According to a further feature of the present invention, the polymeric encasement is constructed from a polymer selected from the group consisting of polyvinyl chloride, polypropylene, and polyethylene.

According to a further feature of the present invention, there is also provided a causing a malleable metatarsal-support material to be supported by the insole base so as to enable the metatarsal-support material to assume a first customized metatarsal-support structure responsively to application of the foot pressure of a first user on the metatarsal-support material and to maintain the first customized metatarsal-support structure until foot pressure of the second user is applied to the first metatarsal-support structure.

According to a further feature of the present invention, there is also provided further a padding layer covering the encasement.

According to a further feature of the present invention, the wherein the padding layer includes slow rebound foam.

BRIEF DESCRIPTION OF THE DRAWINGS

The subject matter regarded as the invention is particularly pointed out and distinctly claimed in the concluding portion of the specification.
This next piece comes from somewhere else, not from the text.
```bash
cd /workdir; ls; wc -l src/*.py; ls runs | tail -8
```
The features, their interaction, operation, and advantages may best be understood with reference to the following detailed description in view of the accompanying drawings in which:

FIG. 1 is schematic view of pressure zones of a sole of a first user;

FIG. 2 is schematic top view of reusable custom insole having malleable support material disposed in an encasement, according to an embodiment;

FIG. 3 is schematic cross-sectional view of along section line A-A of the insole depicted in FIG. 2, according to an embodiment;

FIG. 4 is schematic top view of reusable custom insole of FIG. 3 with superimposed pressure zones of FIG. 1, according to an embodiment;

FIG. 5 is schematic side view of user stepping onto the insole of FIG. 4, according to an embodiment;

FIG. 6 is schematic side view of the insole of FIG. 5 after user customization of the insole putty of FIG. 5, according to an embodiment;

FIG. 7 is schematic top view of the insole of FIG. 6 after user compression of the malleable support material of FIG. 5 depicting support material borders defined by the high pressure areas applied to the support material by foot pressure, according to an embodiment;

FIG. 8 is schematic view of a sole of a second user depicting weight distribution zones; according to an embodiment;

FIG. 9 is schematic top view of superimposed pressure zones of the second user superimposed on the insole having a support material distribution defined by the pressure zones of the first user, according to an embodiment;

FIG. 10 is schematic side view of a second user stepping onto the customized insole of FIG. 9, according to an embodiment;

FIG. 11 is schematic side view of the insole of FIG. 9 after customization of the insole putty by the second of FIG. 10, according to an embodiment; and

FIG. 12 is schematic top view of the insole after compression of the insole putty by the second user of FIG. 11 in which new support material borders are defined by the high pressure areas of the second user, according to an embodiment.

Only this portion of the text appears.